Notwithstanding the above paragraph, Party B agrees that Party A may share certain data collected through ThePlace including without limitation data relating to sales transactions, user traffic, logistics and warehouse performance publicly and with Party A’s holding company and affiliated companies and their respective officers, employees, consultants, agents and representatives, and Party A’s partners including without limitation with existing and potential business partners, registered merchants, sellers or suppliers of the goods/services on HKTVmall and ThePlace, start-up entrepreneurs and academics.

Party B acknowledges and confirms the acceptance of the privacy policy published by Party A on its website, in relation to, among other, the collection, use, retention, disclosure, transfer, security of, and right to access or correct, the personal data provided by Party B.

8. TERM

The Term of the Agreement shall commence on the commencement date specified in Part 3 and unless terminated earlier in accordance with the provisions of this Agreement shall continue for a period specified in Part 3. This Agreement shall thereafter automatically be renewed for period(s) of one (1) year unless either Party shall give the other Party three (3) months’ written notice that the Agreement is at an end before the expiry of the Term.

9. TERMINATION

9.1 This Agreement may be terminated in whole or in part by either Party on giving immediate written notice to the other if (i) the other Party is in material breach of the terms of this Agreement, or (ii) the other Party files a petition in bankruptcy, or has filed against it an involuntary petition in bankruptcy not dismissed within sixty (60) days after filing, or applies for or consent to the appointment of a receiver, custodian, trustee or liquidator, or makes a general assignment for the benefit of creditors.

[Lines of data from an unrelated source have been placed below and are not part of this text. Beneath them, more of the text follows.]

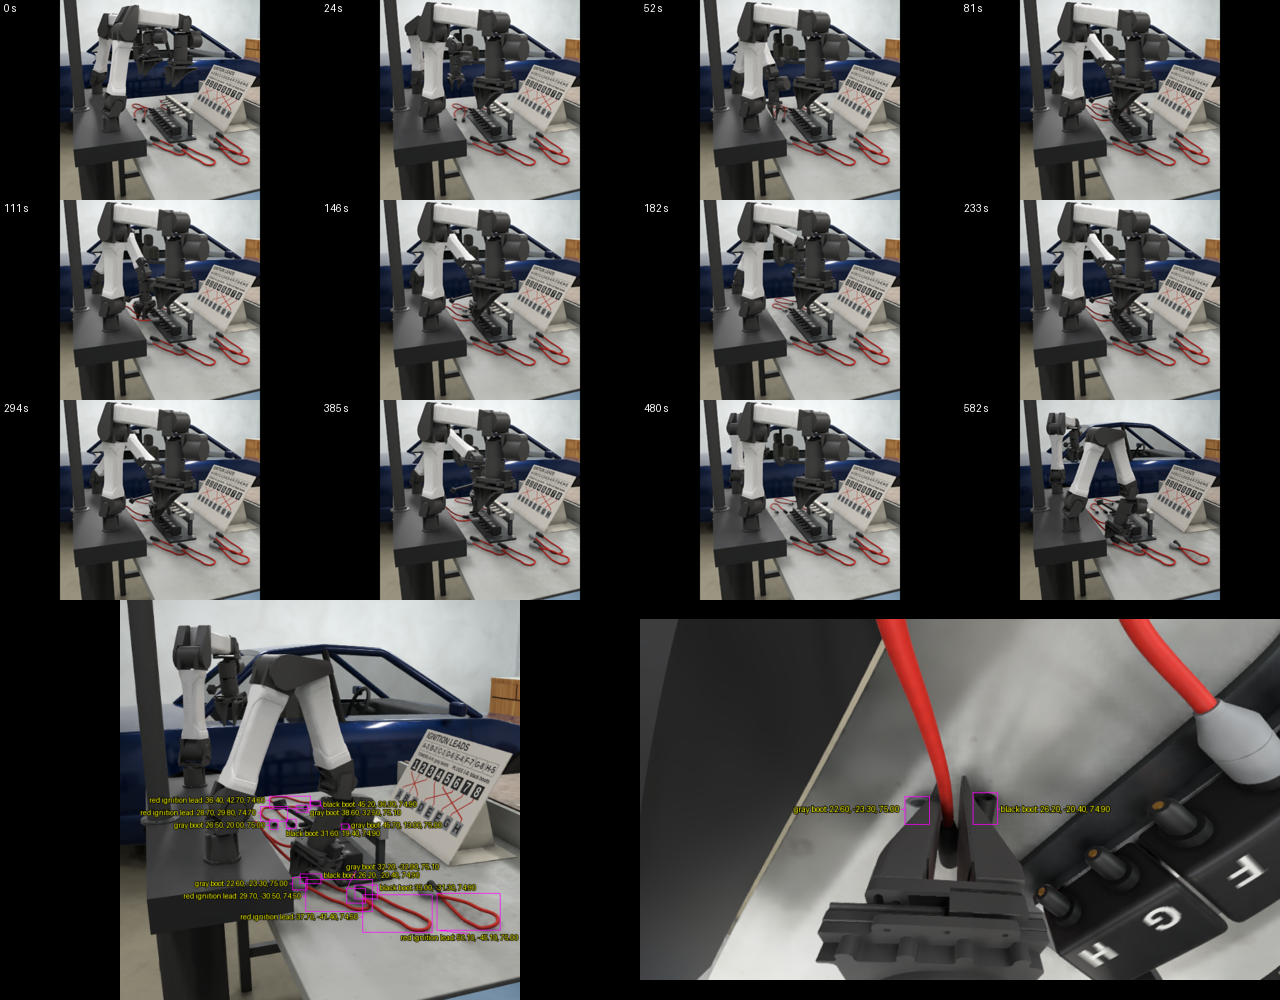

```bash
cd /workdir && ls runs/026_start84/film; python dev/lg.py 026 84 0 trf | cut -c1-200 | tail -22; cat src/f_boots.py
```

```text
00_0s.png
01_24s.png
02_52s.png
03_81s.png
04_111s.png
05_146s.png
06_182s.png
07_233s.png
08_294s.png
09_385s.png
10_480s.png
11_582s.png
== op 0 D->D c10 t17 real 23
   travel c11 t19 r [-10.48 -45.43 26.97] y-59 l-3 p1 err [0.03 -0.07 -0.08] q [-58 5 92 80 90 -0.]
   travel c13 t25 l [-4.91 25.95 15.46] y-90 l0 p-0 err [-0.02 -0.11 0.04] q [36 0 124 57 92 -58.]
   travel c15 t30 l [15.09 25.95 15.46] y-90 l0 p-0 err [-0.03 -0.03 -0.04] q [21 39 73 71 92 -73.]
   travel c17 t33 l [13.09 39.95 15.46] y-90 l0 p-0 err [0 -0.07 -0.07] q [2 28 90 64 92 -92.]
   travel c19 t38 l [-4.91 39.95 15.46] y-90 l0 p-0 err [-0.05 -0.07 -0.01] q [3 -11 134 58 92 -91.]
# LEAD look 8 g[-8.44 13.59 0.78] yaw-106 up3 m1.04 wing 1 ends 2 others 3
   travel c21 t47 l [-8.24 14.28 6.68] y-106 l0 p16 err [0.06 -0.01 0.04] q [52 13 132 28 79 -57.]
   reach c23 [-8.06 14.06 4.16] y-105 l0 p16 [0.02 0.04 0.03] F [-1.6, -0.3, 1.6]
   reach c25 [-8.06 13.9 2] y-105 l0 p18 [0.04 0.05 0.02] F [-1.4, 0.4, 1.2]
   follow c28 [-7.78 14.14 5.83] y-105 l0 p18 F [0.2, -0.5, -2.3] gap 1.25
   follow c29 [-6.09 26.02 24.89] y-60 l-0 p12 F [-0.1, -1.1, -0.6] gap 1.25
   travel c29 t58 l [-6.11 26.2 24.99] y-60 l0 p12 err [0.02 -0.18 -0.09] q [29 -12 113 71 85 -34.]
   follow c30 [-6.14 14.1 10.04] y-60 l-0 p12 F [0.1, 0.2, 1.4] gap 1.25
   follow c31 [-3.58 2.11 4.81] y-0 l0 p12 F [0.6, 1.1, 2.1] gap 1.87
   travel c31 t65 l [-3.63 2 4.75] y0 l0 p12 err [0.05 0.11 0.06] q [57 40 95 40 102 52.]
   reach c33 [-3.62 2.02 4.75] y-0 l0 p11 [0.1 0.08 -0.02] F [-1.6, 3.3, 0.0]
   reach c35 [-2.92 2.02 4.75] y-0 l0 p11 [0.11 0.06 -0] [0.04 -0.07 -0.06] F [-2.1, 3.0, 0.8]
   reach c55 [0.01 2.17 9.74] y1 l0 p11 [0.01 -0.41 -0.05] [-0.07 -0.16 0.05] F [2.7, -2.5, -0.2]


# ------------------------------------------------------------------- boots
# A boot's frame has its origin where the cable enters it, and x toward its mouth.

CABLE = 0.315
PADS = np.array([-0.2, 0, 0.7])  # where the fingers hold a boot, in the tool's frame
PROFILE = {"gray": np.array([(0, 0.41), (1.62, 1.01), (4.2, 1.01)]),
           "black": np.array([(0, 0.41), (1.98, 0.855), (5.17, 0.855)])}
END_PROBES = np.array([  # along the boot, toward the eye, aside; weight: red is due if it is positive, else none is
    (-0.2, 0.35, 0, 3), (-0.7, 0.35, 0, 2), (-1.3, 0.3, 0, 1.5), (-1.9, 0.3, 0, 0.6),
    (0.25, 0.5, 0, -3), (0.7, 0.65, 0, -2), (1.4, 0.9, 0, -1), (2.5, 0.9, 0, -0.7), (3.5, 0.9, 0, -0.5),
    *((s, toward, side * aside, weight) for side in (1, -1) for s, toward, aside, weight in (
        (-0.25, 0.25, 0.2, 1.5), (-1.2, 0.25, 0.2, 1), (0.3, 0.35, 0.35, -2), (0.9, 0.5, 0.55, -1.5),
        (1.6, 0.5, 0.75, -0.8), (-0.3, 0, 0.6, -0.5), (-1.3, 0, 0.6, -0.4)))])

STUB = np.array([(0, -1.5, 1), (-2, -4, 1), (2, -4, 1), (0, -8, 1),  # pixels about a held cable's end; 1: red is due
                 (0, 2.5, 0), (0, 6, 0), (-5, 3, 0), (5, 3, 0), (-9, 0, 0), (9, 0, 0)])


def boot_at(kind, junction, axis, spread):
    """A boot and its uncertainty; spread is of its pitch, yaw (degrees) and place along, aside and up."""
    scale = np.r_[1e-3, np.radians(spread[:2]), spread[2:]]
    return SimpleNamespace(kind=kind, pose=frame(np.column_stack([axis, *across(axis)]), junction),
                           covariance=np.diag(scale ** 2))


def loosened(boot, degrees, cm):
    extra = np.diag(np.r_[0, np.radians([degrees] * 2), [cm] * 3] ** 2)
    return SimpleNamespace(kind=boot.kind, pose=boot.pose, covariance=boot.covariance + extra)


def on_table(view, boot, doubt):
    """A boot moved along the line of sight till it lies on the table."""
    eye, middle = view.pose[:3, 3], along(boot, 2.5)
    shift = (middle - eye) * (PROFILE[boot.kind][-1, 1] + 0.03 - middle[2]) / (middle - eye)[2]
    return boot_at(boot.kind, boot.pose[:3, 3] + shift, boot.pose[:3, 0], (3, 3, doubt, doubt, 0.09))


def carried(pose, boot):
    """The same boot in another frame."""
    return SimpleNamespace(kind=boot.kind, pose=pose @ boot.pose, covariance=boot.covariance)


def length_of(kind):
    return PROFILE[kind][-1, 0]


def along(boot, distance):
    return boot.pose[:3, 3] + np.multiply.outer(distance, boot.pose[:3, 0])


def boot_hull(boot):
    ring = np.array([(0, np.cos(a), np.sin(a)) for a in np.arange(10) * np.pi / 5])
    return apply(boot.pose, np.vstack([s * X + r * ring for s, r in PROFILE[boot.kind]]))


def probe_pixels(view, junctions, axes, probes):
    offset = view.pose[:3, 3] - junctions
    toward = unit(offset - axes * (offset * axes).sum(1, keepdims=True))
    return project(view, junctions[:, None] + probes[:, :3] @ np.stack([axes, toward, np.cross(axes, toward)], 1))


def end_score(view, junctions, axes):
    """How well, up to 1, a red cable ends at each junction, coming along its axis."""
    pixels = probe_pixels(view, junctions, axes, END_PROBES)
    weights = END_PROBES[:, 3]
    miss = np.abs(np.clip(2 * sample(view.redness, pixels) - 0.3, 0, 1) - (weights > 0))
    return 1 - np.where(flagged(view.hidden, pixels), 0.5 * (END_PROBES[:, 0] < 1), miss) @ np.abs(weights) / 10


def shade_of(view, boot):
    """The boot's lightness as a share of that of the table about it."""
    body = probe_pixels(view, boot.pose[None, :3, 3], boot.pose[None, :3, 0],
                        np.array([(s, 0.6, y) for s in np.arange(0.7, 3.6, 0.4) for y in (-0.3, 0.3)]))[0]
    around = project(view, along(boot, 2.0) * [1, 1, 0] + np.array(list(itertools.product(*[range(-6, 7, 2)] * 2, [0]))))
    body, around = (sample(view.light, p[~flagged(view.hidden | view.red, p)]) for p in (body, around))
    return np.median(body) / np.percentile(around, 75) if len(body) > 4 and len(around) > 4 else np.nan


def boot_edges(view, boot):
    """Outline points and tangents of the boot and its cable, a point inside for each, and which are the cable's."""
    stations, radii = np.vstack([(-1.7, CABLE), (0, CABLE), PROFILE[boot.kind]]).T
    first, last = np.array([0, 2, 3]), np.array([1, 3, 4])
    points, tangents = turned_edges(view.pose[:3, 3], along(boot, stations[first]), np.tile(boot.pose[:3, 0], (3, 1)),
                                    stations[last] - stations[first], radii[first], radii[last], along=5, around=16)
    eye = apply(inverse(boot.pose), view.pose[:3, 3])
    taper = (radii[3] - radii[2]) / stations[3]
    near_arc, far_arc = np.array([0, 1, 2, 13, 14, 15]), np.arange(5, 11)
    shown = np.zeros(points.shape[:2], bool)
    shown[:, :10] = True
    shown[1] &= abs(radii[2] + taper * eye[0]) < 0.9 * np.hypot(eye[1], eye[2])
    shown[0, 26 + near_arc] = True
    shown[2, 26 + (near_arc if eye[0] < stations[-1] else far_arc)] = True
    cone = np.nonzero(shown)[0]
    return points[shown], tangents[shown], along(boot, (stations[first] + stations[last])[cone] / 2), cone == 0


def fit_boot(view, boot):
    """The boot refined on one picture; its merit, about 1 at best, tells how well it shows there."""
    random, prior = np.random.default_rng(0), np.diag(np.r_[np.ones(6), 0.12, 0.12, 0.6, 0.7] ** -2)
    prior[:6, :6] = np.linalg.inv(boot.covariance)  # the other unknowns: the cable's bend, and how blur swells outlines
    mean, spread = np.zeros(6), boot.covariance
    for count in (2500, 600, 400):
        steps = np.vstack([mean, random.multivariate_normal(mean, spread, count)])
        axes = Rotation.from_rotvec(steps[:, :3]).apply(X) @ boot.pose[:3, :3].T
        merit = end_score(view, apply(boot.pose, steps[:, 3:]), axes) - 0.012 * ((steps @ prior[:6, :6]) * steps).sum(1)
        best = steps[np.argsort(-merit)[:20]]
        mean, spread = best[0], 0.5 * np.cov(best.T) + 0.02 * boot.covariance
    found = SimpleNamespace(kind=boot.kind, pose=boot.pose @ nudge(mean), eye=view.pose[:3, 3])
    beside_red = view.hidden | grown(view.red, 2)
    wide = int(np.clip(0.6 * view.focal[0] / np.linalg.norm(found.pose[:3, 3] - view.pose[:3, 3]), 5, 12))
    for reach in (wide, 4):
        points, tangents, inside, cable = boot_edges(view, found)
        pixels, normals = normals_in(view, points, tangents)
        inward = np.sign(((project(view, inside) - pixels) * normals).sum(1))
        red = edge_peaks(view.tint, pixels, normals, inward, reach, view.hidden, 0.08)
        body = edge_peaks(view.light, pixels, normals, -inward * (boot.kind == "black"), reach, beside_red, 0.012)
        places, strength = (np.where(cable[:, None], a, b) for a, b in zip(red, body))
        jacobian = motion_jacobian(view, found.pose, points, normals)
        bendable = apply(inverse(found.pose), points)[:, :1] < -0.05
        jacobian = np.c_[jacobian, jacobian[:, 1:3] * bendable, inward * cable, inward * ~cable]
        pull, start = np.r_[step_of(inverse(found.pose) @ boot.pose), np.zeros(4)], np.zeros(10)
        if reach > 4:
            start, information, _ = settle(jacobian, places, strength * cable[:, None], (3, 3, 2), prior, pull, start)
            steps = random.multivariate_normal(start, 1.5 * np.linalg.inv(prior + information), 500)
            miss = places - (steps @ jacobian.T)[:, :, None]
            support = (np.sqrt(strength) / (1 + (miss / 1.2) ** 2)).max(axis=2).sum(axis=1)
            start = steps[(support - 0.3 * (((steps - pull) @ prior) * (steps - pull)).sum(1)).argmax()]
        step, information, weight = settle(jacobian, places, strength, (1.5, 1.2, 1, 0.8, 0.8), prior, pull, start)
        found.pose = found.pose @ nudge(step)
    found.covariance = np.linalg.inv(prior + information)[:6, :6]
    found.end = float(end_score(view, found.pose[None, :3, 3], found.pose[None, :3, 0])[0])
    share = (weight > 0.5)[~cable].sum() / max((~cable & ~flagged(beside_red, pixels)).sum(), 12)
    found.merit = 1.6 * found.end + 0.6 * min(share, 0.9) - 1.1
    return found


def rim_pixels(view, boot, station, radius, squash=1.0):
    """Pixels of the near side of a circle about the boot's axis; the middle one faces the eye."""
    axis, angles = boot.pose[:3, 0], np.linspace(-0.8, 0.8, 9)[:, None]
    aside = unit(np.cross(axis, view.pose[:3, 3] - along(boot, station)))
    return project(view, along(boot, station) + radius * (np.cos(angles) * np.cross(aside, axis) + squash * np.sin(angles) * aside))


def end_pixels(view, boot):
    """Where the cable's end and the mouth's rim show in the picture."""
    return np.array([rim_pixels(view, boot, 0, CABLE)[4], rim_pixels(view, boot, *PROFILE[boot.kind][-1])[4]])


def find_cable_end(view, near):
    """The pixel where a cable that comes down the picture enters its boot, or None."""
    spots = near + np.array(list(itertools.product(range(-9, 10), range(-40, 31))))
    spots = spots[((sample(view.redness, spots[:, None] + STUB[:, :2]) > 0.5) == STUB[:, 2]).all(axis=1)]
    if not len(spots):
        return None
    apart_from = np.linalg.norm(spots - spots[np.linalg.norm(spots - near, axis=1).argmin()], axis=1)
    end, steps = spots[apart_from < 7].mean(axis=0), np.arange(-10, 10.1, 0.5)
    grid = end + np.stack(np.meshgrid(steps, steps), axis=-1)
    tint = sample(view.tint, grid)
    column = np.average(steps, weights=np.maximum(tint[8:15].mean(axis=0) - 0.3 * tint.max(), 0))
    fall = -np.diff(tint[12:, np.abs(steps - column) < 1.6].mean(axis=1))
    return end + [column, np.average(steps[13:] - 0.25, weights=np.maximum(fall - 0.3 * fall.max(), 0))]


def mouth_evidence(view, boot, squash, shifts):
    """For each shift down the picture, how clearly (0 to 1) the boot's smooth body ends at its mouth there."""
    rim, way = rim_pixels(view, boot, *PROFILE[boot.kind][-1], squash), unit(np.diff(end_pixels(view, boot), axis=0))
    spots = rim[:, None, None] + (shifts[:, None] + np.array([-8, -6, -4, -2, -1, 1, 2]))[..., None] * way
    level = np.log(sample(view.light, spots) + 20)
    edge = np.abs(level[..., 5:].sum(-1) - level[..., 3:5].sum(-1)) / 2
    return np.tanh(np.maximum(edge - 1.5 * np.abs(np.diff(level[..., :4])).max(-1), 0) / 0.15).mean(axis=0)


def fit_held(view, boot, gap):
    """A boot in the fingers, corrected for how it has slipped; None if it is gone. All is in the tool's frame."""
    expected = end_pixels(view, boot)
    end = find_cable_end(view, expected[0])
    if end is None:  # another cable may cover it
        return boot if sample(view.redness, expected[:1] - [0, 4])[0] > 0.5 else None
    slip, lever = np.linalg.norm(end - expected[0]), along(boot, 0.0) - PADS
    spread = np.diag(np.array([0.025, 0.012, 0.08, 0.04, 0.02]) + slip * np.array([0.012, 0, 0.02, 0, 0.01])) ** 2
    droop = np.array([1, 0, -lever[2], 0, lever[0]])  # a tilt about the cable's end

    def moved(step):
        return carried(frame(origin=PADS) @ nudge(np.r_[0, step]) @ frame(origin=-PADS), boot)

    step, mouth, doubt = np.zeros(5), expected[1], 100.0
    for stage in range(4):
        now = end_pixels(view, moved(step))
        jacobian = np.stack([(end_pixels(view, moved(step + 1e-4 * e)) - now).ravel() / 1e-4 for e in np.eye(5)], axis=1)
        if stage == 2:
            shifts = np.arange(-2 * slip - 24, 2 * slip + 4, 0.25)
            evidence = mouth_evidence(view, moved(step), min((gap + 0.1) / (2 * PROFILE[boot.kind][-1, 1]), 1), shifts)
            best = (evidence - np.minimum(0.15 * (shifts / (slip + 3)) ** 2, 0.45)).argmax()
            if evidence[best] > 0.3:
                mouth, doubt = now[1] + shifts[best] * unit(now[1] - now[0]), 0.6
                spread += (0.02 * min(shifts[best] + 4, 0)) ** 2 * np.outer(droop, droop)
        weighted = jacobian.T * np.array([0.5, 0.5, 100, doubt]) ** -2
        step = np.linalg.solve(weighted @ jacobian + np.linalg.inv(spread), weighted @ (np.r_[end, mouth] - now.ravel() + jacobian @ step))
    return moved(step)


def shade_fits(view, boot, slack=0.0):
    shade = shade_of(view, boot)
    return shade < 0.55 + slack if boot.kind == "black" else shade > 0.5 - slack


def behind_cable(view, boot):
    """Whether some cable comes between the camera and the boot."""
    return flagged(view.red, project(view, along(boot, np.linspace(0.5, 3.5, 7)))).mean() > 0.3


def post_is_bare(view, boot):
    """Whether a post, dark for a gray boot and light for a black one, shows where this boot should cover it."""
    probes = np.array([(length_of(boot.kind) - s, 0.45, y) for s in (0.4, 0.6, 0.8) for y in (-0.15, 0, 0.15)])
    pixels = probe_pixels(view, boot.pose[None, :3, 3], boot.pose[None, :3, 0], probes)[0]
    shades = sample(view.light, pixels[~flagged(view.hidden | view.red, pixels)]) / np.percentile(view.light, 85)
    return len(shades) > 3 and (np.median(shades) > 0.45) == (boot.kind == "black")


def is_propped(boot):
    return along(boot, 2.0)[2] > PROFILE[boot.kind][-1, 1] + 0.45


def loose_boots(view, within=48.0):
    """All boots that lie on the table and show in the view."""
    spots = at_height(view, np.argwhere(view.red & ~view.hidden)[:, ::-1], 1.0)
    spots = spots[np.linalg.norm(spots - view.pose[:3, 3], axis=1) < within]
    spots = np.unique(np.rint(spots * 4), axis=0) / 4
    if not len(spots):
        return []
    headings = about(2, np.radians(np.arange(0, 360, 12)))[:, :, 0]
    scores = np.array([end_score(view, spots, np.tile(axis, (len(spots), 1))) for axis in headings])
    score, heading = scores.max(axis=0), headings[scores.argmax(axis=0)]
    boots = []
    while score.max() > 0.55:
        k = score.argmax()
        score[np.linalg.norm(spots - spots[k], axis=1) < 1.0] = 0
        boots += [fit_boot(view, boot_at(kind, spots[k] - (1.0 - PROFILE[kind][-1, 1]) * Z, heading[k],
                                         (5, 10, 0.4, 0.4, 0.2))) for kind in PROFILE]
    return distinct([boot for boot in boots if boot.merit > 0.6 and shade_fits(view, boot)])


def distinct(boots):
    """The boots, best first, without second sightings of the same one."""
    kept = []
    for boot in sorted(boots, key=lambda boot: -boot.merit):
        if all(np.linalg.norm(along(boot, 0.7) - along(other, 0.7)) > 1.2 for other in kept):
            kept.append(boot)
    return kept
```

Party B agrees and accepts that any breach of

the provisions under clauses 3, 4, 6, 7, 10 and 11 shall constitute a material breach.

9.2 Party A may terminate this Agreement in whole or in part at any time by giving Party B a thirty (30) days’ advance written notice.

9.3 Either Party may terminate this Agreement in accordance with clause 6.2.

9.4 On expiry or termination of this Agreement, Party A and Party B shall settle the Commission and other outstanding payments up to the date of termination within fourteen (14) days of termination.

10. INTELLECTUAL PROPERTY

10.1 Party B hereby grants to Party A and its subsidiaries, a non-exclusive and royalty-free licence to use the Intellectual Property during the Term in relation to its shop and the Products, including without limitation trade marks, Product photographs, videos and Product descriptions, for the purposes of exercising Party A’s rights and performing its obligations under this Agreement. Party B hereby acknowledges that the Intellectual Property rights licensed to Party A under this clause may be sub-licensed by Party A to Party A’s business partners and service providers during the Term for the purpose of advertising or promoting the Products and/or HKTVmall and/or ThePlace. Party A acknowledges that except as expressly provided in this Agreement it will not acquire any rights in respect of such rights and goodwill and that they are, and shall remain, vested in Party B or its licensors.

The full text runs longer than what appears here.